Après la belle réussite de cette soirée, les organisateurs Nicolas Cerisola (président des Chatons d’Or et CEO de CreaNeo) et Sophie Liebermann (chargée des relations presse et CEO de Fox&Co), ont accepté de répondre à nos questions sur le challenge qu’a pu représenter pour eux la reprise de l’évènement.
En reprenant les Chatons d’Or, absents depuis trois ans, vous avez vraiment fait évoluer le concept et vous avez changé beaucoup de choses. Est-ce que vous êtes satisfaits de cette première édition et de cette nouvelle formule?
Nicolas Cerisola : Oui, on est très satisfaits sur plusieurs points. Le premier, c’est qu’un festival, c’est toujours fragile et la première édition encore plus. Il faut évidemment passer tout un tas d’obstacles pour embarquer les partenaires, les étudiants, les écoles. Et puis le POC, le Proof of Concept, c’est la Nuit des Chatons d’Or : c’est elle qui incarne le plus l’engagement, la dimension de ce renouveau des Chatons d’Or. Et elle s’est extrêmement bien passée. On a eu d’excellents retours, c’est très important, puisqu’un festival a besoin de ses partenaires, sponsors et médias pour pouvoir avancer. Le fait qu’on ait compris le sens de notre engagement, ça nous galvanise, et nous donne de l’ambition pour l’édition numéro 2.
Est-ce que déjà vous en tirez des enseignements ?
N.C. : Il y a toujours des points d’amélioration. Pour nous, c’était une grande première. Dans mon passé, j’ai organisé des JPO par exemple, mais pas du tout de cette ampleur, ni de cette valeur-là. Les topics, je les connais bien, parce que j’animais et créais des productions de culture créative. Mais c’était quand même un peu mon baptême du feu en tant que maître de cérémonie. Nous avions une très belle salle, à l’écoute, bienveillante, trouvée grâce à Marie-Jeanne Serero. Donc, c’était plus un rendez-vous de copains.
La pression, on l’a toujours un petit peu avant parce qu’on veut bien faire. On est deux au cœur du maelstrom, avec Sophie pour activer les choses. Et puis après, plein de talents sont venus s’agrèger. Je salue notamment les équipes de l’Opéra Bastille parce qu’ils ont été vraiment adorables pour nous aider à monter l’événement. Et Mr Matin, Ipsos BVA, l’AMCA, la famille Lieubeau, Candice Parise au chant, John Komfanas au piano… Tout le monde était au diapason.
Sophie Liebermann : Tu as aussi laissé ton empreinte dans cette soirée. Pour ceux qui connaissent les anciennes versions des Chatons, on n’était pas du tout sur la même proposition artistique. Et c’est vrai qu’il fallait aussi se réapproprier cette cérémonie. Sur ce point, je me fais la porte-parole de tout ce que j’entends autour de moi et de tout ce qui est publié sur les réseaux : c’est plutôt un pari gagné.
Pour cette cérémonie, vous avez commandé une étude à Ipsos BVA, qu’a présenté son directeur général délégué, Arnaud Caré, sur scène. Quel était le but de cette commande?
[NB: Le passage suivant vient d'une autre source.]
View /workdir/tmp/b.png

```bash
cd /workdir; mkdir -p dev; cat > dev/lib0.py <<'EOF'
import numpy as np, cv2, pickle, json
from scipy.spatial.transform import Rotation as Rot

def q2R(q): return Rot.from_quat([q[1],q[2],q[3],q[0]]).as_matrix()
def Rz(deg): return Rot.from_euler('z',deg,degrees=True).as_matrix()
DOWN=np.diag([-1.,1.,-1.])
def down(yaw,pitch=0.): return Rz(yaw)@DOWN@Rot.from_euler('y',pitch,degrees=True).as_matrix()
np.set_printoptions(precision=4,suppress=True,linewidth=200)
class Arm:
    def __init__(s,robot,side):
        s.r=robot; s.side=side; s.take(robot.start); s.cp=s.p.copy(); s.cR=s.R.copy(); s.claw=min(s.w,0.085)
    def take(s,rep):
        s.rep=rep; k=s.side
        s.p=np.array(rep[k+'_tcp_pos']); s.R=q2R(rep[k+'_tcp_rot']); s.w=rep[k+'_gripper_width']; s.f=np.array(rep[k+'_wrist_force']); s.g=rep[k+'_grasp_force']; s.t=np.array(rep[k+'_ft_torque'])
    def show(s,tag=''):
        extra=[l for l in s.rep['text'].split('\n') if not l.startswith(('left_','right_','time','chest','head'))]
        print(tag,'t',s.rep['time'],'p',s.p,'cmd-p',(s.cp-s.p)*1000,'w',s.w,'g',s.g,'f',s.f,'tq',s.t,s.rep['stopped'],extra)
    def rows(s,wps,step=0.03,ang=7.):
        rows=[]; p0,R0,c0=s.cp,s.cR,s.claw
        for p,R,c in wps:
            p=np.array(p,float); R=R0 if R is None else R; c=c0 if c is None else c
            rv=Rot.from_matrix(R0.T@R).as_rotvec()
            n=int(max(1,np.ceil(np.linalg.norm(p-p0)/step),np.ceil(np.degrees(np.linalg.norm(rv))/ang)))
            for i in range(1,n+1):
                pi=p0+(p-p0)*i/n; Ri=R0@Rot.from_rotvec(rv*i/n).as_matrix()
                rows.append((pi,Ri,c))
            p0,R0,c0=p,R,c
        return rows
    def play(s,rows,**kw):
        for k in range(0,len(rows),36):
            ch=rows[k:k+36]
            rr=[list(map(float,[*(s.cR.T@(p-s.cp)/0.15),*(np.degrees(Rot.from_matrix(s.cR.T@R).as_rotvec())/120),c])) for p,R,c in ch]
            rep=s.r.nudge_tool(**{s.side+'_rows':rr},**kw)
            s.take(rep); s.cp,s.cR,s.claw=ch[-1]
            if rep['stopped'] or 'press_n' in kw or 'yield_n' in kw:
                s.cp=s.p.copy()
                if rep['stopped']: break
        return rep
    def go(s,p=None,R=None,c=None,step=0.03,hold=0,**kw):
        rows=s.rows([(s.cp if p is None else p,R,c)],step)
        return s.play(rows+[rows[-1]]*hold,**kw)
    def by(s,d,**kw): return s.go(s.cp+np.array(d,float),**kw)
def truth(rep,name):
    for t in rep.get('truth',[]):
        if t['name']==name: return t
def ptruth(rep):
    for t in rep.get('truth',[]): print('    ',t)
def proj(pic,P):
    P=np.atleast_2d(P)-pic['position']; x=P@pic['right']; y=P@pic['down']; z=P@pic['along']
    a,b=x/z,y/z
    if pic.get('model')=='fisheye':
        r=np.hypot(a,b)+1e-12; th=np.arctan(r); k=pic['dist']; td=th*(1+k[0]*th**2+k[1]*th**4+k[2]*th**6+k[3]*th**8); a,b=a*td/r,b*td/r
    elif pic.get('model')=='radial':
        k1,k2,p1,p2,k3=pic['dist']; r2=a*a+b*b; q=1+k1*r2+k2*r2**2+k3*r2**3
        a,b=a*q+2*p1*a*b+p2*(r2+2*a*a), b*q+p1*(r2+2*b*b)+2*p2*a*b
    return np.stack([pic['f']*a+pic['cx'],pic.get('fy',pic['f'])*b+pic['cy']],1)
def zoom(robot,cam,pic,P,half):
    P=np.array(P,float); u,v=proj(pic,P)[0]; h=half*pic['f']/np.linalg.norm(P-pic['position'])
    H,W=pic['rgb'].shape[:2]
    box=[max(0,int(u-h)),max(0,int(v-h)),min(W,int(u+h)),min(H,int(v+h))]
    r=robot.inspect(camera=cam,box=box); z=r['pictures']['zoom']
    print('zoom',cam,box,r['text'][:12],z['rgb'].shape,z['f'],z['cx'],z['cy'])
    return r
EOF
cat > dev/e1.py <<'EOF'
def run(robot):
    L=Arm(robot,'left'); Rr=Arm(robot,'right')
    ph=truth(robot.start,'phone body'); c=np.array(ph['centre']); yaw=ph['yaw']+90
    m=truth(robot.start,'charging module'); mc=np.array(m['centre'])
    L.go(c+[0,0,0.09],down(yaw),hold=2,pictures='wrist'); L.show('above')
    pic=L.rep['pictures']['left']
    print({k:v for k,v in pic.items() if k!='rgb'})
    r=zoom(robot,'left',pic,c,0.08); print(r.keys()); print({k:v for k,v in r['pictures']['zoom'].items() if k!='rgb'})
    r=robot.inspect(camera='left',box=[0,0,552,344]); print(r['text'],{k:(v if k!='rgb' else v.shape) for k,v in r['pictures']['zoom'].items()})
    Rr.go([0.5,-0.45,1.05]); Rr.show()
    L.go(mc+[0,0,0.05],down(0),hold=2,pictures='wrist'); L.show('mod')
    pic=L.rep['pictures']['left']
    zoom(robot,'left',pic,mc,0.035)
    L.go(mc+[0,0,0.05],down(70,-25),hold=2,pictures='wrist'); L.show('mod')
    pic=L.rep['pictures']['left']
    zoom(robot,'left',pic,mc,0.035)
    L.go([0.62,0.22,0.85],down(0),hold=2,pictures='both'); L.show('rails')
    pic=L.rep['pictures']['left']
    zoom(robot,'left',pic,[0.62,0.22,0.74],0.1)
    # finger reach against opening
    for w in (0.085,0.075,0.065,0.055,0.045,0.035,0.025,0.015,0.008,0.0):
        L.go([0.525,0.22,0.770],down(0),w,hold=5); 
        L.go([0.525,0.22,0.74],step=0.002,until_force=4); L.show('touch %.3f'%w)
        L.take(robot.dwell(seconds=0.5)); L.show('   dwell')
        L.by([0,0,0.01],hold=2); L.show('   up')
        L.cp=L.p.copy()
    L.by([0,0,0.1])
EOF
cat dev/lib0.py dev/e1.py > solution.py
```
N.C. : L’étude faisait écho à la thématique de cette année, la « créativité sans limite« . L’année prochaine, la thématique sera “l’âge” : quand est-ce qu’on est trop vieux pour être créatif ? Cette année, le but était surtout d’interroger l’IA dans la création, pour savoir à quel niveau la jeunesse l’intègre dans son quotidien et quelles perspectives on peut y voir. Et dans ce contexte géopolitique particulier, avec la souveraineté numérique mise en jeu au niveau européen, les réactions des Français visibles dans ce sondage étaient toutes assez logiques.
L’IA est considérée comme une menace pour la créativité, puisqu’elle requiert du temps. Or, comme l’IA copie-colle, et génère des problématiques de droit d’image, on est un peu à l’inverse de la perception européenne de ce qu’est la création, et notamment l’art. On n’a pas été vraiment surpris des résultats, si ce n’est le côté catégorique et la colère des remontées. Toute l’année, on a pu observer que l’IA n’avait pas bonne presse vis-à-vis de cette jeunesse de 18 à 34 ans, et qu’elle était beaucoup plus valorisée par des gens plus vieux, plus experts, qui ont déjà fait une carrière dans les agences.
La maîtrise de l’IA se concentre aujourd’hui chez les créatifs expérimentés (40-50 ans), notamment en publicité, qui en tirent déjà un bénéfice opérationnel. À l’inverse, une partie de la jeune génération, surtout dans l’illustration, l’animation, le jeu ou la musique, reste réticente, pointant des enjeux de fiabilité et des temps de traitement encore inadaptés aux contraintes de production. C’est la raison pour laquelle le film Intermarché a été réalisé sans IA.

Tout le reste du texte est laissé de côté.